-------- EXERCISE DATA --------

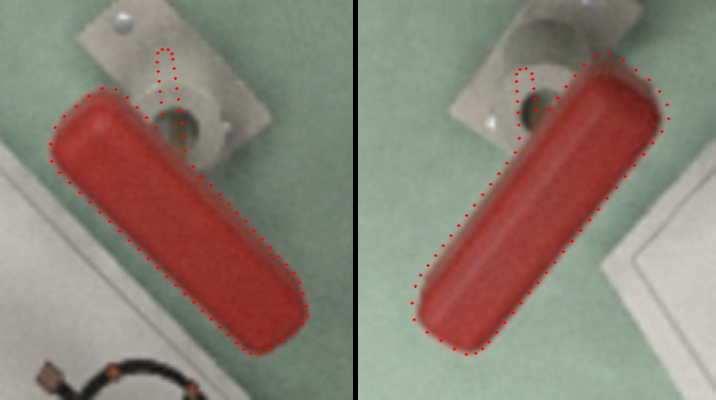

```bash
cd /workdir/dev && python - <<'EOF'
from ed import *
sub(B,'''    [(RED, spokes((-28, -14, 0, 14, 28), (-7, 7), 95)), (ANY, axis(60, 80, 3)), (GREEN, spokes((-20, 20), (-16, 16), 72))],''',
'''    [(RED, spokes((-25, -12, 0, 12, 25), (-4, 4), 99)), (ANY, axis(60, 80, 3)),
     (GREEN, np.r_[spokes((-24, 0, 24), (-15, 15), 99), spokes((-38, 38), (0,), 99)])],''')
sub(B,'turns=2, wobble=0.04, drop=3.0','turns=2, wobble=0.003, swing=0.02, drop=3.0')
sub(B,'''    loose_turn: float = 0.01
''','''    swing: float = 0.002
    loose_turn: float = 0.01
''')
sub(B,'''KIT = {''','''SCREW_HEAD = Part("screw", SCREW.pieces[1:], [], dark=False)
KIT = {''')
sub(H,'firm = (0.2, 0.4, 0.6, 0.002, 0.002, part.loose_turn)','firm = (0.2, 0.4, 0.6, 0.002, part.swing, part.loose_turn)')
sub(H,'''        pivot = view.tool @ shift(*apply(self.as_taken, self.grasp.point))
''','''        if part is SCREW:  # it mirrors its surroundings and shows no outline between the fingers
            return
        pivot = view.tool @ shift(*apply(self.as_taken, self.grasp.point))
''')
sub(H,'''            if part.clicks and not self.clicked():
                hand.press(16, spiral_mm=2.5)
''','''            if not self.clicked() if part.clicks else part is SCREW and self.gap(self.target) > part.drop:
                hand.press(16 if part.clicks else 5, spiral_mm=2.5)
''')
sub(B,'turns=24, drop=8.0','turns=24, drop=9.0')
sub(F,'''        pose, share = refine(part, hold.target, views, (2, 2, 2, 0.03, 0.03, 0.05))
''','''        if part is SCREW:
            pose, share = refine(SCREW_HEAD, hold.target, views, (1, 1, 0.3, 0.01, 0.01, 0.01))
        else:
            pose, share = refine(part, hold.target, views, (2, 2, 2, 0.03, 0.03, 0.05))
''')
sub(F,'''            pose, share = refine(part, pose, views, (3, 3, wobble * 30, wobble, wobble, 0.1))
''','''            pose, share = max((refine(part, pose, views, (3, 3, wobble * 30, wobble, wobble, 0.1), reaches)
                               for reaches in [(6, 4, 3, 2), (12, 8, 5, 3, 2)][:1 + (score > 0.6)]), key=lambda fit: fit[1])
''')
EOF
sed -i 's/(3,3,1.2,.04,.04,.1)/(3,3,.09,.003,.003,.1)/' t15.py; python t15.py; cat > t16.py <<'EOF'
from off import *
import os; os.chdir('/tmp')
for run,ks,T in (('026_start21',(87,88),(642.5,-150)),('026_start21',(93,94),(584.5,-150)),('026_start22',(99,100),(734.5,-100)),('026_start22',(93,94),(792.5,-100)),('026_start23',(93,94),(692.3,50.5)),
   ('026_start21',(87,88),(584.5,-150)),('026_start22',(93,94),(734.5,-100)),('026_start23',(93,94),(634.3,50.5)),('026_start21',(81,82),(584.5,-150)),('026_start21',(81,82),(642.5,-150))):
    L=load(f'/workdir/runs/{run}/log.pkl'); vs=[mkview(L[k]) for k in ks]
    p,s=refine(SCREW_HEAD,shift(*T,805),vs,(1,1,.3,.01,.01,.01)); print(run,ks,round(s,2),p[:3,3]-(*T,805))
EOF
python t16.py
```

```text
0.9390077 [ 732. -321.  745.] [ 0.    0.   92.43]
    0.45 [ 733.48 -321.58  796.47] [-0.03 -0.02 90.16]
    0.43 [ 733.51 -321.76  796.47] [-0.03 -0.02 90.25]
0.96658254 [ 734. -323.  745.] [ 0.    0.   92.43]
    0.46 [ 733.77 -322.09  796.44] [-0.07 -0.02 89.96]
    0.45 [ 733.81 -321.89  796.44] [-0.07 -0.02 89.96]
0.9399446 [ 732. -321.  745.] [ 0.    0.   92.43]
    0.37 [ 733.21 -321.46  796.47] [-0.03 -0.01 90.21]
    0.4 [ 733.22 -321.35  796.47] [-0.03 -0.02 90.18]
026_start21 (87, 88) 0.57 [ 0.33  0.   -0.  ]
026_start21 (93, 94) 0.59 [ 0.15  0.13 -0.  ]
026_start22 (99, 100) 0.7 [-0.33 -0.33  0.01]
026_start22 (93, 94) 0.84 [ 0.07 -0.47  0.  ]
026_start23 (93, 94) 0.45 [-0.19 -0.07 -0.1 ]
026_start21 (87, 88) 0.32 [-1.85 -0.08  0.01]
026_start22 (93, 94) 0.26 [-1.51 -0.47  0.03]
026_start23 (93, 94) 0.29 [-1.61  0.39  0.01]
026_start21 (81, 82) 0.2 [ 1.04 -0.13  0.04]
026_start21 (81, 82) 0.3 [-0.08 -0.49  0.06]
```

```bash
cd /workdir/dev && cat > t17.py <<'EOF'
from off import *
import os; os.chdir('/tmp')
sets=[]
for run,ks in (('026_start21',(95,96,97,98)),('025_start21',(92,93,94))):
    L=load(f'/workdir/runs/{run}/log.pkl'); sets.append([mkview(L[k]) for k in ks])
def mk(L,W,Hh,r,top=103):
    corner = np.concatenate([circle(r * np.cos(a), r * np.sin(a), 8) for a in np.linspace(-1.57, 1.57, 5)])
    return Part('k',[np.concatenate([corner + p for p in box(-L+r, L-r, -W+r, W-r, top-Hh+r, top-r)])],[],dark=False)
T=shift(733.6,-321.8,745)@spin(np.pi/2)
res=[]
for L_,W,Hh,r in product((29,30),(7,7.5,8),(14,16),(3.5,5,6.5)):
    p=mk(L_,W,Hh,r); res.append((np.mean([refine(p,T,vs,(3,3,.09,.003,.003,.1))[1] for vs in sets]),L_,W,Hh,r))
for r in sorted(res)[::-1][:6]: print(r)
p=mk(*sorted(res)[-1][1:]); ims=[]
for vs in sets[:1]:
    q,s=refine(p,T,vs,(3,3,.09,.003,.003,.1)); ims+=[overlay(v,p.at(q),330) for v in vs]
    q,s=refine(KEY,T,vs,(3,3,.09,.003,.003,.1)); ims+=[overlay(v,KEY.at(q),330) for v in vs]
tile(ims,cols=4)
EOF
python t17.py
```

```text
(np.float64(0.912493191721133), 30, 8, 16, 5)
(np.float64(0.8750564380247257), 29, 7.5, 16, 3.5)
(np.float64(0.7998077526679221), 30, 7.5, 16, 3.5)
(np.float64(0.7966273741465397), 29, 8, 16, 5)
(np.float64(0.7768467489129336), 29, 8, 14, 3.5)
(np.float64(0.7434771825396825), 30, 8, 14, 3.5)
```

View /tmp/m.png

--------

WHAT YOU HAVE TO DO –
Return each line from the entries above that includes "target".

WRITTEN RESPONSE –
''','''            if not self.clicked() if part.clicks else part is SCREW and self.gap(self.target) > part.drop:
sub(F,'''        pose, share = refine(part, hold.target, views, (2, 2, 2, 0.03, 0.03, 0.05))
            pose, share = refine(SCREW_HEAD, hold.target, views, (1, 1, 0.3, 0.01, 0.01, 0.01))
            pose, share = refine(part, hold.target, views, (2, 2, 2, 0.03, 0.03, 0.05))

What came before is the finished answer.